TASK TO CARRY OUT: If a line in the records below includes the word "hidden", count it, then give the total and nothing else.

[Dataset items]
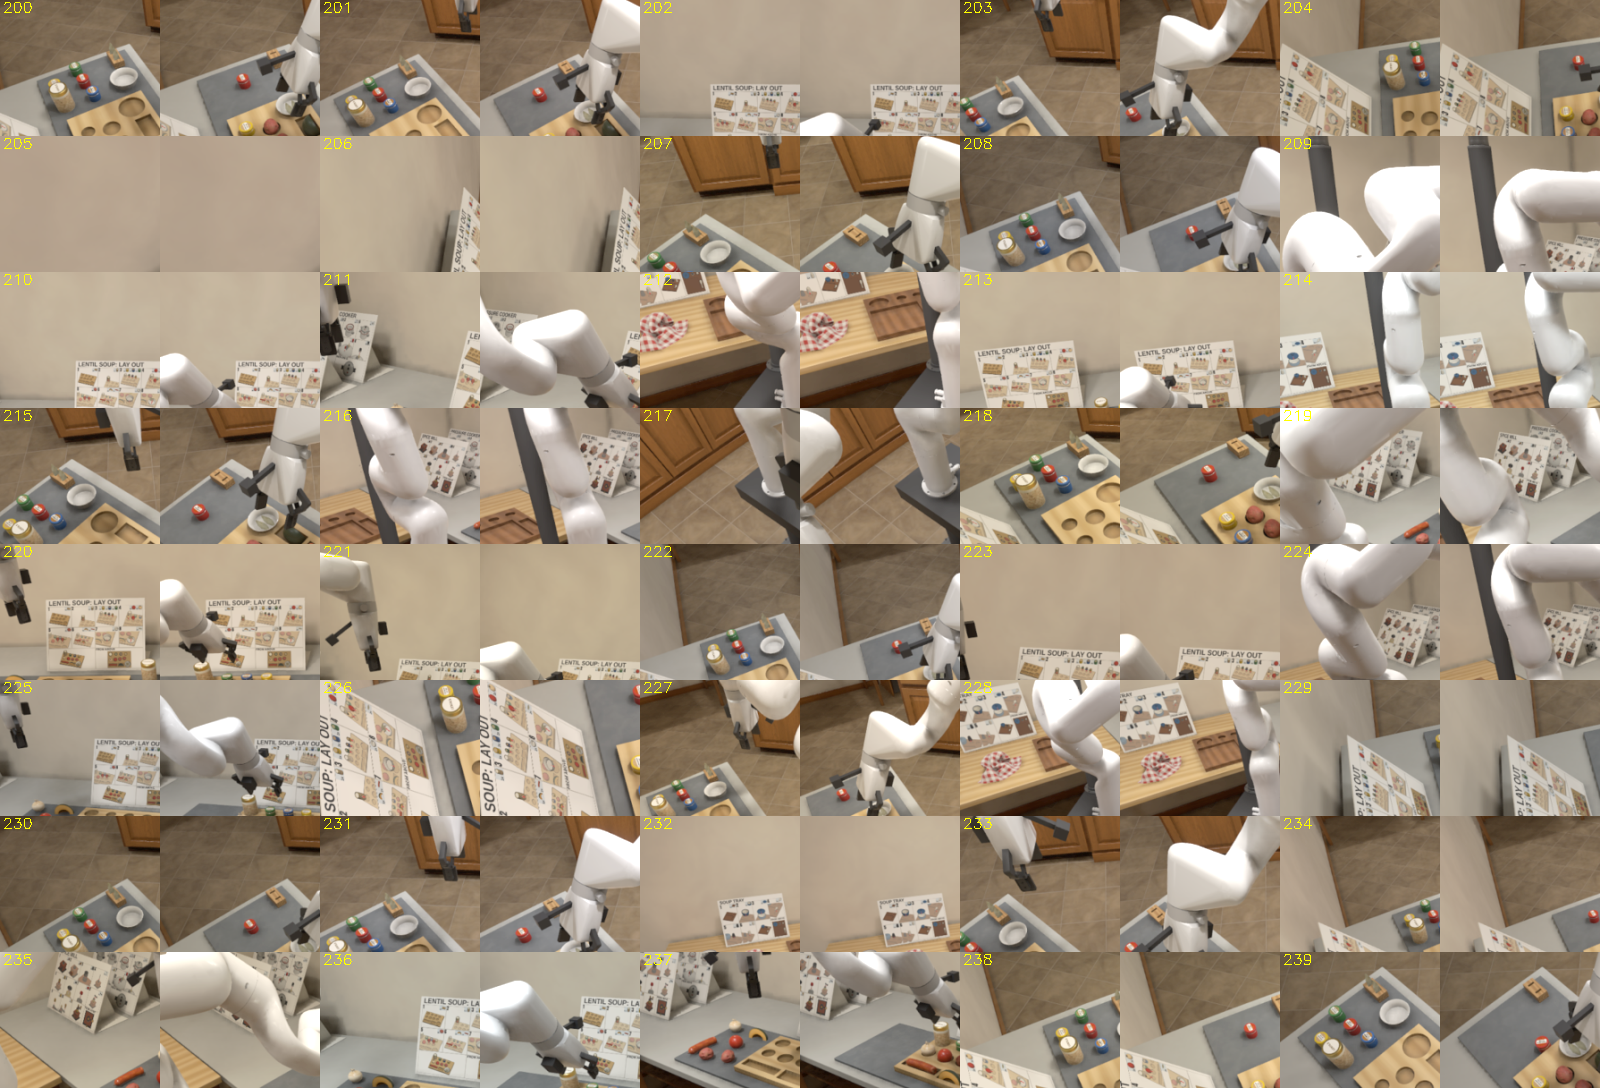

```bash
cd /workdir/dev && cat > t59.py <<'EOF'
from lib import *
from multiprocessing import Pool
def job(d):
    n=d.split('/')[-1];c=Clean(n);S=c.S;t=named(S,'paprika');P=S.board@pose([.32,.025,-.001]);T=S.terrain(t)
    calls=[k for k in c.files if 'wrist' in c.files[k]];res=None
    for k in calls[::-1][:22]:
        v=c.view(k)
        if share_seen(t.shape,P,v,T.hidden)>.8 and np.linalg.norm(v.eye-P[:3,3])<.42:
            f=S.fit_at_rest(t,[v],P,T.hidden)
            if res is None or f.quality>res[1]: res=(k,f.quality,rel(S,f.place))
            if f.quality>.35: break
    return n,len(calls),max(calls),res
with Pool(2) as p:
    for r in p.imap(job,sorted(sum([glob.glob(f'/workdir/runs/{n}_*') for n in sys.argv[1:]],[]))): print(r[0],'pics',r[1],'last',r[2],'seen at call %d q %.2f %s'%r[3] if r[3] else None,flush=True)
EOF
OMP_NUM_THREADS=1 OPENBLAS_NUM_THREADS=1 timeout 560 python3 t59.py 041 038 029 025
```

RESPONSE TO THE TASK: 2